I was commenting on a friend's blog recently about holiday stress. When I reviewed what I had written prior to posting it, I saw that at one point I had written "Christmad Dinner."
Christmad!
I don't know how often I get Christmad during the holidays, although I confess that I have been known to do so. Even, sad to say, publicly at the feast day table.
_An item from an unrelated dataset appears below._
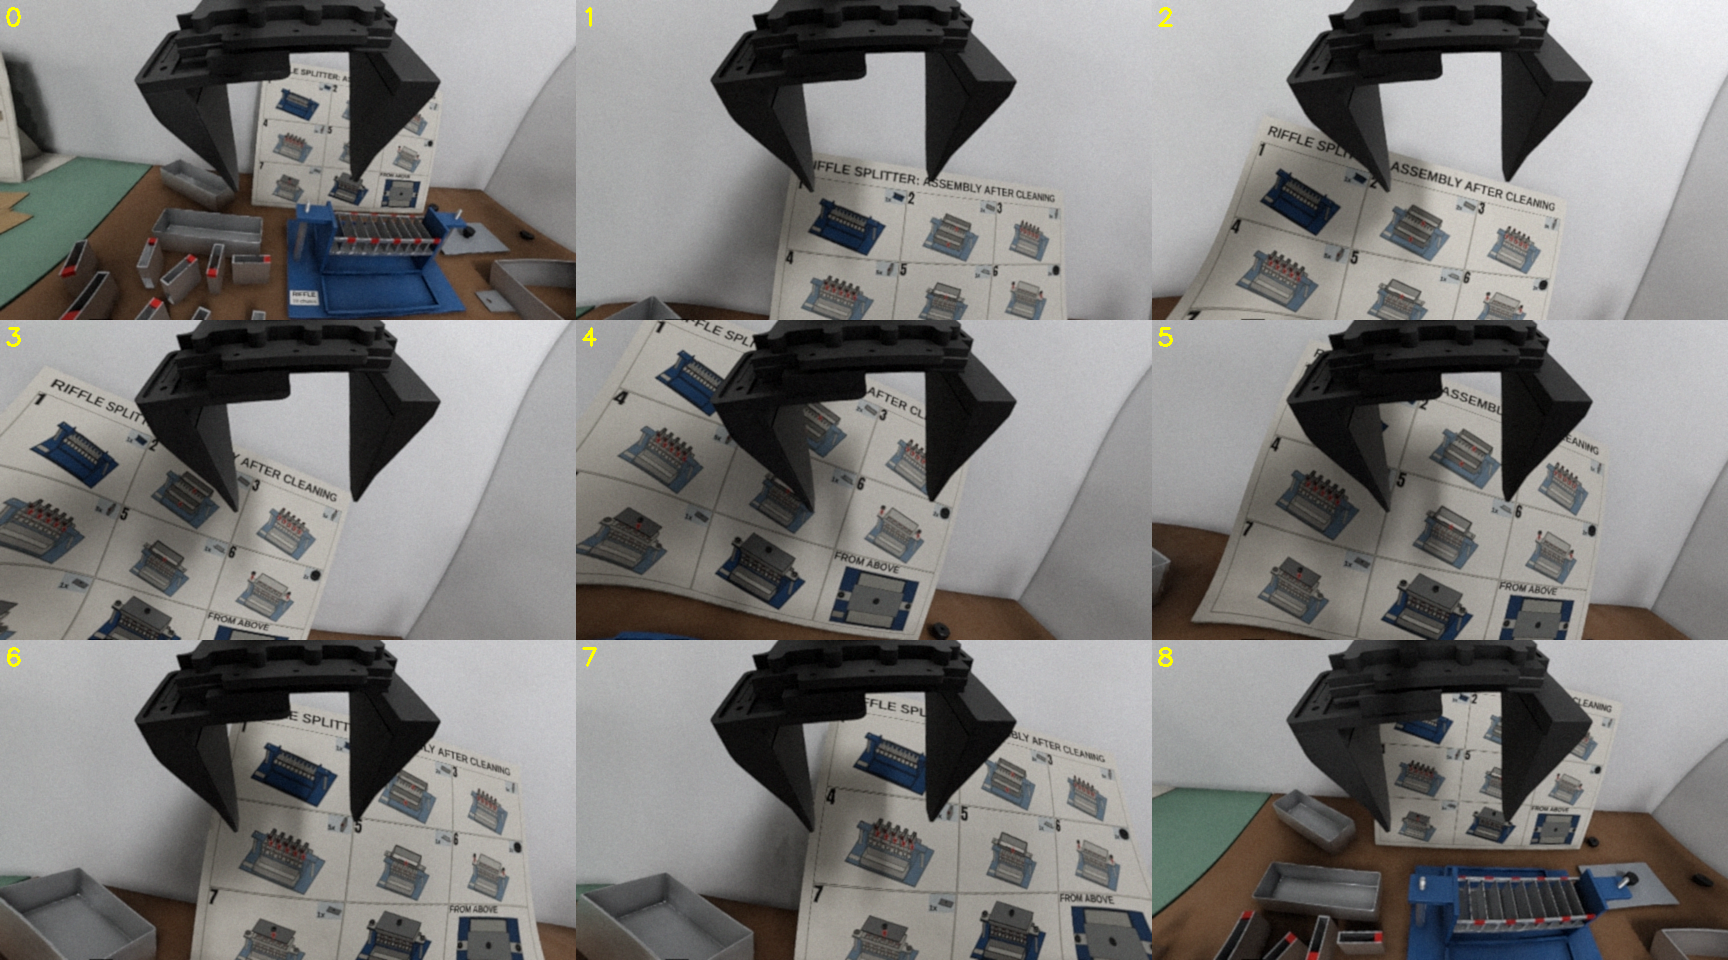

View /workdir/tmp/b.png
Too much food, too much alcohol (happily, no longer an issue!), too much company, too much noise, too high expectations, too little sleep -- it is no wonder that we sometimes get upset.
There is a wonderful passage in Agatha Christie's Hercule Poirot's Christmas -- AKA Murder for Christmas -- in which Poirot's host waxes sentimental about Christmas and the season of good cheer and the unlikelihood of a murder during Poirot's visit. (Obviously this was not to turn out to be the case, else Dame Agatha would have had no book to write!) Poirot counters that this is a season when people who often don't see one another much are crowded together, overfed and over-beveraged, fighting heartburn and boredom, disappointed in the gifts they received as well as the lack of excitement that others show for the gifts they gave, trying very hard to be nice and polite, carrying around lots of painful memories, expecting everyone to be much happier than people ever manage to be, and thus under more stress than at other times of the year.
Fortunately most of us do not resort to physical violence on the holidays.
On the other hand, I have a fond feeling for my accidental (or Freudian) noun: Christmad.
Like the normal ways of being mad/angry, for me it comes in degrees of intensity.
Christmitation -- that emotional itch created by too many Hallmark Channel movies about people discovering the Christmas spirit that they lost long ago; or by the flood of television specials in which the sitcom star who is raunchy and self-centered the other 51 weeks of the year manages to somehow "save Christmas" and bring tears of joy to the eyes of the little tykes; or how helping the poor is glorified by advertisers who ship jobs overseas and create useless gadgets to tempt children into tormenting their harried parents; or [feel free to insert your personal favorite irritation here.]
Christmoyance -- the frown-inducing recognition that the very stores that are most draped in holiday extravaganza and insist that their employees say "Merry Christmas" and not the suspect "Happy Holidays" are the ones that underpay their overworked employees; that modern Ebenezer Scrooges parade their piety while donating large sums to politicians to keep the minimum wage below water; that the overpaid newspeople who fret about the war on Christmas spend the rest of the year undermining efforts to win the battle on poverty.
Chrisentment -- the ever-burning memory of past holiday hurts and disappointments.
Christignation -- the satisfying glow of self-righteousness created by recognizing the hypocrisy of others, undimmed by any self-knowledge regarding one's own failings.
Anyway, happy holidays, whichever ones you celebrate and however you do it! Let's be safe out there!
PS -- May all these people be well. May all these people be happy. May all these people be free from suffering. Ho, ho, ho hum.